On Nov. 7, 2012, a motorboat carrying 110 illegal immigrants heading for Malaysia capsized in the Bay of Bengal close to Bangladesh’s southeastern border with Myanmar. This tragedy came less than a fortnight after a boat with more than 135 passengers capsized in the same area. “Boat capsized with illegal immigrants from Bangladesh” is a recurring story, with Thailand, Malaysia, and other Southeast Asian countries the destinations of illegal work seekers. What makes Bangladeshis resort to such extreme methods of migration?

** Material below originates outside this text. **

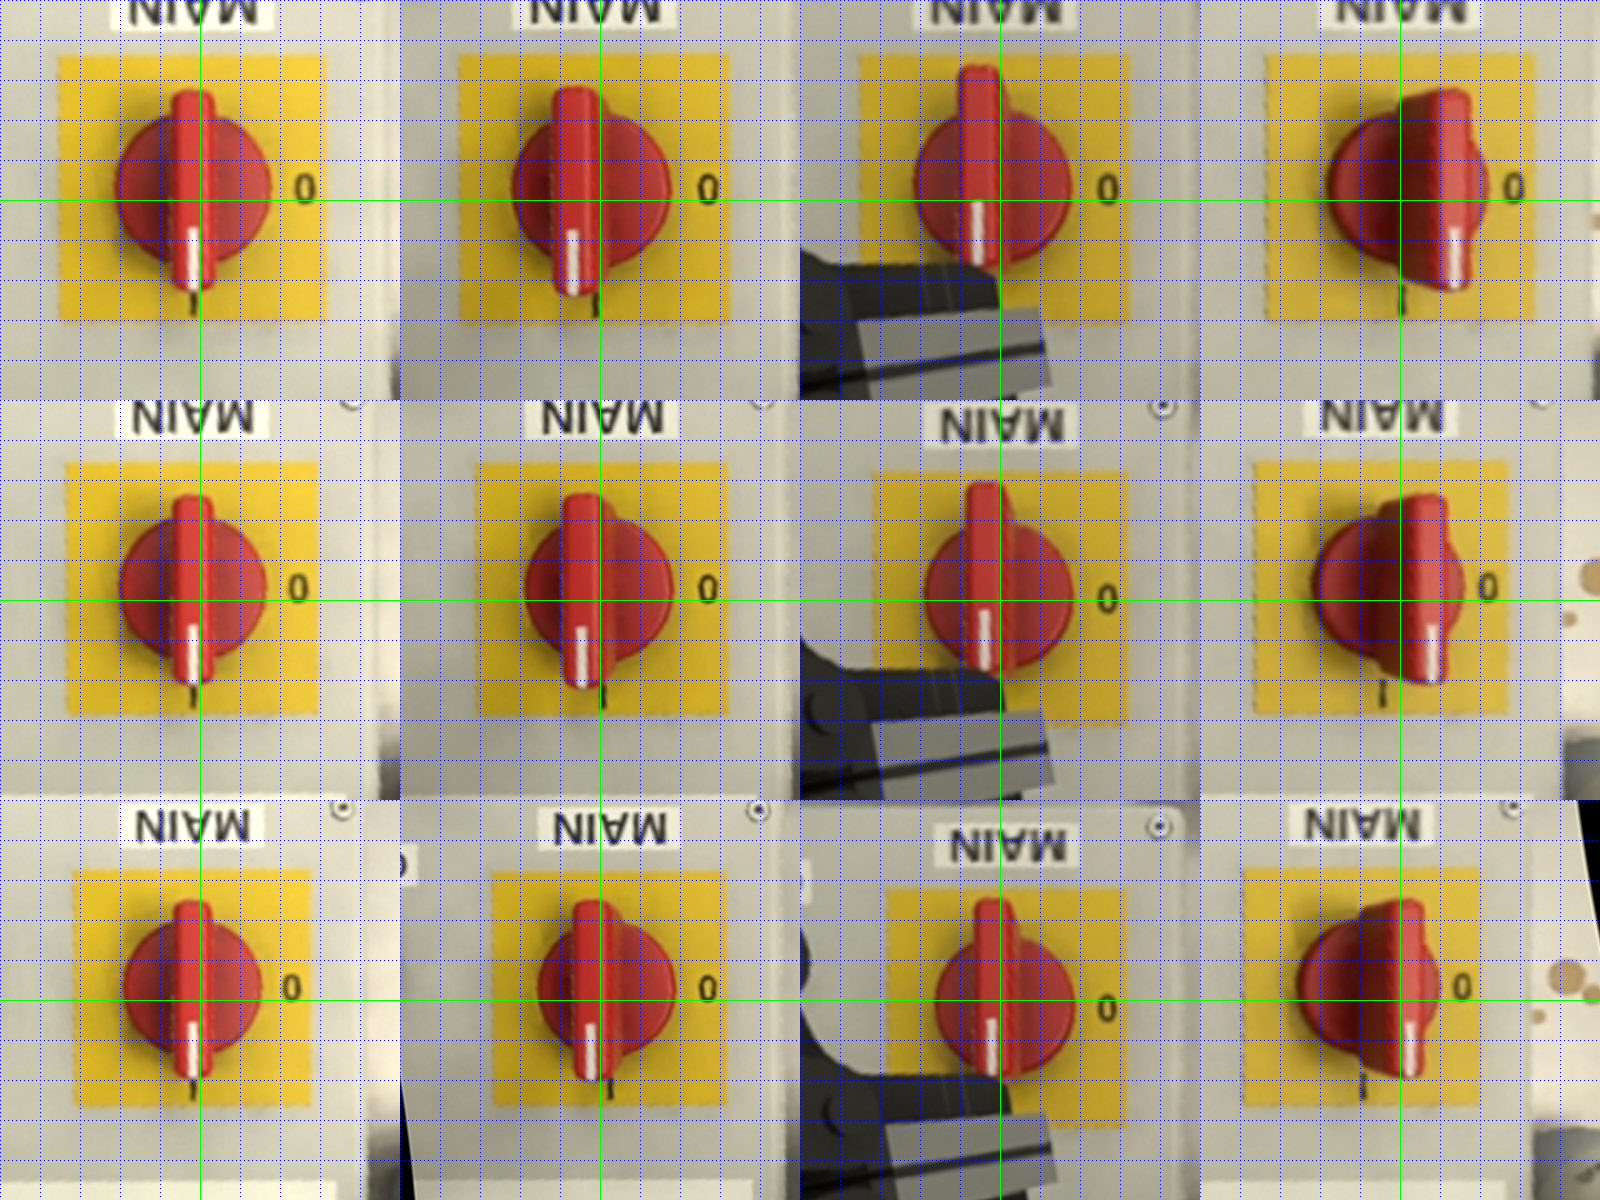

The answer is straightforward. Migration has become a major source of gainful employment for Bangladesh’s growing unemployed and under-employed labor force. The number of legal Bangladeshi migrants abroad is about 7.6 million, more than twice as large as employment in the garment industry and about 13% of the total labor force. The sharpest increase in the level of migration occurred during 2006-2009. As a result, remittances surged. Bangladesh is now among the top six recipients of migrant remittances among developing countries. A recently published World Bank report, “Bangladesh: Towards Accelerated, Inclusive and Sustainable Growth – Challenges and Opportunities” discusses at length the economics of labor migration and remittances in Bangladesh. This piece focuses on the economic factors underlying international migration from Bangladesh.
Labor outflows from Bangladesh are largely a response to the lack of gainful employment opportunities in the domestic economy as well as rising demand for unskilled labor in the non-traded services sectors of labor-importing economies. “Push” factors such as poverty, underemployment, and low wages at home combine with “pull” factors such as prospects of higher wages and full employment to drive the supply of migrants.
Oil-driven economic activities have made the Gulf Cooperation Council countries potentially advantageous destinations for Bangladeshi migrants. Presence of past migrants helps current migrants turn the potential advantage into actual advantage. The migration flow can gain a life of its own because a sufficient pool of past migrants at a destination reduces the cost of current migration. Economic liberalization and exchange rate decontrol have also enhanced the economic returns to migration.
Both demographic and economic factors affect the likelihood of migration at the individual level. Most surveys of Bangladeshi migrants find that migrants tend to be young, married males with moderate education. According to the IOM 2009 survey, the most recent available, migrants are predominantly males (98 percent) with an average age of 32 years. Three-quarters had at least completed primary schooling, while 10% of all migrants never attended school. Only 13% of migrants had completed secondary education, and even fewer had obtained a degree (5%).
Analysis relating migration status to individual migrants and their household characteristics based on the 2010 Household Income and Expenditure Survey data helps assess the relative importance of various factors affecting migration. Our results are strikingly similar to those found in other studies. The probability of migrating is higher for males and Muslims. Age and education bear a non-linear relationship with the probability of migrating. In both cases, migration probability first increases and then declines after reaching a threshold value of 43.3 years of age and 10.5 years of education. This confirms the anecdotal impression that most people migrate temporarily at a young age. The decline in the probability of migrating at higher levels of education reflects the fact that most of the migrants are unskilled or semi-skilled. We also find an inverse relationship between the pre-remittance income and the probability of migrating, suggesting the dominance of differential economic advantage in the decision to migrate.
Given Bangladesh’s vast young population (more than 62% of the labor force is 15-39 years old) and the demographic transition, the number of potential migrants in the near- and medium-term will increase. Migration cannot be a substitute for economic development in the country of origin. However, in a labor surplus economy, migration can be a useful safety valve if the economy is unable to generate enough jobs to provide gainful employment to all workers. This is especially true in Bangladesh, whose largely unskilled or semi-skilled workers struggle to make more than $1.25 a day. Consequently, they sometimes take inordinate risks to migrate. Risky and illegal intrusion from Bangladesh to East Asia and Europe is frequent. Poor workers are lured by the prospects of better jobs, for which evidently they are willing to risk the security of life at home.
Branko Milanovic, in his just-published paper on global income inequality, concludes with what he calls a “slogan: either poor countries will become richer, or poor people will move to rich countries. Actually, these two developments can be seen as equivalent. Development is about people: either poor people have ways to become richer where they are now, or they can become rich by moving somewhere else. Looked from above, there is no real difference between the two options. From the point of view of real politics, there is a whole world of difference though.”